I Kirchneristi, come Infobae è stata in grado di ricostruire, caratterizzano questa marcia come una dimostrazione di forza interna nel campo dei Diritti Umani, dove si sentono a casa per la loro retorica originale, per il loro rapporto con Madri e Nonne, e perché le agenzie nello Stato operare sotto la direzione di funzionari collegati, con il segretario Horacio Pietragalla come principale esponente. Credono che servirà a incoraggiare lo slancio e la coesione della militanza e della leadership, scioccati dalle recenti controverse decisioni politiche del capo, Máximo Kirchner, con l'abbandono della presidenza del blocco dei deputati come pietra miliare principale. Ma, soprattutto, useranno la data per stabilire una posizione contro l'assalto dell'albertismo.

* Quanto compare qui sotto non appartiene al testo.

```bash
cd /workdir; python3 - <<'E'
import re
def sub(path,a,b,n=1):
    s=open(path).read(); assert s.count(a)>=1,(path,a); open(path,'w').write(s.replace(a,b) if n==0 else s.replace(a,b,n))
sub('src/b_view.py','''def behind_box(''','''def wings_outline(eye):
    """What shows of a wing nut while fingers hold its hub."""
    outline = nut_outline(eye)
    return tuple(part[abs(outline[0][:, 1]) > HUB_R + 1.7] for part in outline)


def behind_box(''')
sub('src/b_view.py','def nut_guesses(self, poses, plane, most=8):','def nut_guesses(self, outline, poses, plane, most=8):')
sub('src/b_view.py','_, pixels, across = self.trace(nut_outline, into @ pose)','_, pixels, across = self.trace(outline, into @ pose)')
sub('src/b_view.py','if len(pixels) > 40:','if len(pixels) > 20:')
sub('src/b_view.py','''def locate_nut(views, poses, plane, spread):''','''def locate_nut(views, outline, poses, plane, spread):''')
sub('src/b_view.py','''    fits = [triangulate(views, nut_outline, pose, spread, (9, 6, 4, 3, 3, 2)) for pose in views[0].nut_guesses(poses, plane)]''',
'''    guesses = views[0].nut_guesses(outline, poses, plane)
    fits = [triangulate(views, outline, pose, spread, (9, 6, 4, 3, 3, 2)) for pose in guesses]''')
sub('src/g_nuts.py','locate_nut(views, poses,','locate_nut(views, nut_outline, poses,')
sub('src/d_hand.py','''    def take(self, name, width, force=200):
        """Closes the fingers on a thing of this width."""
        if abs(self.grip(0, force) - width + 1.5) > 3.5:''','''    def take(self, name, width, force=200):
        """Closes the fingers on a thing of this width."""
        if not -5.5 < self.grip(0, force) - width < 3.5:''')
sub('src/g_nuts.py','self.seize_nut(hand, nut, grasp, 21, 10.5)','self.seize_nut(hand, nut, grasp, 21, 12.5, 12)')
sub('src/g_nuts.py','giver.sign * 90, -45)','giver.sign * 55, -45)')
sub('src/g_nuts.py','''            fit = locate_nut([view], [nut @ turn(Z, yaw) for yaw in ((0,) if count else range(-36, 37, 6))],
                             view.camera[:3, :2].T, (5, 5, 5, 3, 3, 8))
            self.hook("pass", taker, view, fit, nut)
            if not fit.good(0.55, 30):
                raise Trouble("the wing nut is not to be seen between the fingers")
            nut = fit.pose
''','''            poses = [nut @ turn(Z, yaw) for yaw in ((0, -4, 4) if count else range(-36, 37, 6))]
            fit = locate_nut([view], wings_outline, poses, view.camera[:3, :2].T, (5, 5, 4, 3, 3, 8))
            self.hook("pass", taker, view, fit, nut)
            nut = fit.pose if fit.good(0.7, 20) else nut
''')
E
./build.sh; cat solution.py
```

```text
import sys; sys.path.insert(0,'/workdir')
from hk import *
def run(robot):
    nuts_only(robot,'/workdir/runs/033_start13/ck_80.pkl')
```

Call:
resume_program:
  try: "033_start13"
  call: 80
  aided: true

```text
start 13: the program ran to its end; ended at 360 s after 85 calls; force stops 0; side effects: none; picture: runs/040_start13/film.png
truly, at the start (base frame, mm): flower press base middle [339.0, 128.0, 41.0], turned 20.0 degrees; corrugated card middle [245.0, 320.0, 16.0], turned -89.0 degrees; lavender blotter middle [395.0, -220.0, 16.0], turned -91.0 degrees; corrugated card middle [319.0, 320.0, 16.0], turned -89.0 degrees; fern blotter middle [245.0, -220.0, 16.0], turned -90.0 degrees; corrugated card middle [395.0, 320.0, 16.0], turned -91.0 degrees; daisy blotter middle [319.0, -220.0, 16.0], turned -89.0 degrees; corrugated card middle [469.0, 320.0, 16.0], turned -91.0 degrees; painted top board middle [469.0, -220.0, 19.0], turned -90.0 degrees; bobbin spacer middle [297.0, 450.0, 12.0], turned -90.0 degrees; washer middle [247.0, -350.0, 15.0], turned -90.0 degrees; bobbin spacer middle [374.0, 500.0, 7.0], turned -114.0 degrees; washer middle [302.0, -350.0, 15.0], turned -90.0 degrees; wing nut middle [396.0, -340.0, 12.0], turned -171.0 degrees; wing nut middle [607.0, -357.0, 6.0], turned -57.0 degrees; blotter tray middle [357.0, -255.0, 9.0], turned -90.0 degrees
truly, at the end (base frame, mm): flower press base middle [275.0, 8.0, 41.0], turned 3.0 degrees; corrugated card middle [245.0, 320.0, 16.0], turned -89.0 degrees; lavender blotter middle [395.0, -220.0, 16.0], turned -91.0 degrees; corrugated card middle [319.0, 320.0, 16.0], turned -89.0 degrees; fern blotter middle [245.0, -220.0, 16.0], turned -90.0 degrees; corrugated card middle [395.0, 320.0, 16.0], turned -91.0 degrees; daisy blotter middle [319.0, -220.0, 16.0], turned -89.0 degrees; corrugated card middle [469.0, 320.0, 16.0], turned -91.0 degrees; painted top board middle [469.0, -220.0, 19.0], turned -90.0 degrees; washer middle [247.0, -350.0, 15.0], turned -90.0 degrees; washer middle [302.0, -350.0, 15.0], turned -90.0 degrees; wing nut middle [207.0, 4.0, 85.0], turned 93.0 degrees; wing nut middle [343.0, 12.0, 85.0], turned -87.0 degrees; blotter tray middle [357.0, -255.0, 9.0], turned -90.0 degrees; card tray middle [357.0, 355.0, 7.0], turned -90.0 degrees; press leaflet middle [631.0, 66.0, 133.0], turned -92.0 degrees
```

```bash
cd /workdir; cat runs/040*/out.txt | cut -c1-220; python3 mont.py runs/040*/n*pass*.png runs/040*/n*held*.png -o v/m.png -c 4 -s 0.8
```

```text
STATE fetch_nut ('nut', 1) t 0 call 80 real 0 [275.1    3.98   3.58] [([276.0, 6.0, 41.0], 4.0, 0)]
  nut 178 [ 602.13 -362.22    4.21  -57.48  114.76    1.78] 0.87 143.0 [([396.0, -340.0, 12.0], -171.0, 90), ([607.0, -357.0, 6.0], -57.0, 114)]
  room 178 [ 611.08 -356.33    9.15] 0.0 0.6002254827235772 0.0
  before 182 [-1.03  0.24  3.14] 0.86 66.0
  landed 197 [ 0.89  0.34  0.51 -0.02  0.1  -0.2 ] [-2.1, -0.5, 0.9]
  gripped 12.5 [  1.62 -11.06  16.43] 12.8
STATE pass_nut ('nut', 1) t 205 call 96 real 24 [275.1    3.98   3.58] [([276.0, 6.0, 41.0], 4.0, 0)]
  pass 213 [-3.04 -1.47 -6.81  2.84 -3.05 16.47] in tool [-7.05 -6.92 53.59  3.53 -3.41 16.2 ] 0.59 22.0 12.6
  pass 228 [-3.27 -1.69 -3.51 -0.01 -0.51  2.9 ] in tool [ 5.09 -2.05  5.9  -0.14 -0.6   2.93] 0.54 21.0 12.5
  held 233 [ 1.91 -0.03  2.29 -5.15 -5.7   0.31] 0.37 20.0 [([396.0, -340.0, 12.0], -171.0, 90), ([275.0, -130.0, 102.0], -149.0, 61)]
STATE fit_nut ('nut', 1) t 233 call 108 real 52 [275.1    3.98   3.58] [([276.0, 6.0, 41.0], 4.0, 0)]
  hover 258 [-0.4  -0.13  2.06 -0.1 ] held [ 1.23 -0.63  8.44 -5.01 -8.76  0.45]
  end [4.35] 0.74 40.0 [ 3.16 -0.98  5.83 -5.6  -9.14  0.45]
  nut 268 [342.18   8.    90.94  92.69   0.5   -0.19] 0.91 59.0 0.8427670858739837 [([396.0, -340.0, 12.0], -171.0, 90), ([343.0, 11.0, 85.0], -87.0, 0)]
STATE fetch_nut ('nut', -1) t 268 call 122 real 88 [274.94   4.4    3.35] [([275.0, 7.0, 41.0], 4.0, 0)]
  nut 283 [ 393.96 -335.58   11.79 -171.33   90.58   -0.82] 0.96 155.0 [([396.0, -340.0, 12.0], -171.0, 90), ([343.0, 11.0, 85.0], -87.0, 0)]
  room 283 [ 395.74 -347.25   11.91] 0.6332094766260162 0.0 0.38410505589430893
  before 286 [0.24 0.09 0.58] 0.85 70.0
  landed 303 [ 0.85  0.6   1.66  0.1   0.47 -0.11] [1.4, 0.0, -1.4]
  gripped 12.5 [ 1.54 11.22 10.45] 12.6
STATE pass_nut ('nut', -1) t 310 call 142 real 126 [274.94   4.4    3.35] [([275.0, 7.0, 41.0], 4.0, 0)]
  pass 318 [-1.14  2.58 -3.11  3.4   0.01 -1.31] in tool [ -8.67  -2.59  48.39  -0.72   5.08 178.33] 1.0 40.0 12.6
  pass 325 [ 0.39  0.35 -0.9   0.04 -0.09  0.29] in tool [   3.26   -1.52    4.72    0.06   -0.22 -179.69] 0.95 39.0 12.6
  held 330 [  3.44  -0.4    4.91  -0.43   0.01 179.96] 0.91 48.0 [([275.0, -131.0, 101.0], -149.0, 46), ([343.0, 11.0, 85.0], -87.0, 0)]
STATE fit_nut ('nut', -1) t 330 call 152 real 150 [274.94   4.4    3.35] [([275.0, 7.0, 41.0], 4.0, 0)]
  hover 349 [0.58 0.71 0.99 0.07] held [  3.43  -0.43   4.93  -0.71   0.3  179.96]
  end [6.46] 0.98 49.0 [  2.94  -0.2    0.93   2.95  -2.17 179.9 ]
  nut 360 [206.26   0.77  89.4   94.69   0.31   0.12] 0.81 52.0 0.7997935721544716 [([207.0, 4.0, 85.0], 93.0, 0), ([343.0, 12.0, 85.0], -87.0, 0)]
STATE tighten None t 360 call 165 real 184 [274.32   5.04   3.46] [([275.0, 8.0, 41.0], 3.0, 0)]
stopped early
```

Colore - Maximo Mayra Arroyo Moreau

Allo stesso tempo, quattro giorni dopo il 24, Alberto Fernández non ha ancora deciso se partecipare a quella chiamata o condurre un evento separato. Il Presidente deve affrontare un dilemma. Se parteciperà, la sua presenza sarà valutata come un modo di piegarsi al gruppo di Máximo Kirchner, che lo ha appena sottoposto a gravi offese al Congresso con il rifiuto della legge che consente il nuovo indebitamento con il Fondo e che è stato in grado di approvare grazie a un accordo - a che è stato costretto - con Together for Change. Se pianifichi una messa in scena contemporaneamente a quella di La Campora, sarà una nuova illustrazione della rottura dell'All Front. Il problema è che il presidente non ha ancora deciso di rompere definitivamente.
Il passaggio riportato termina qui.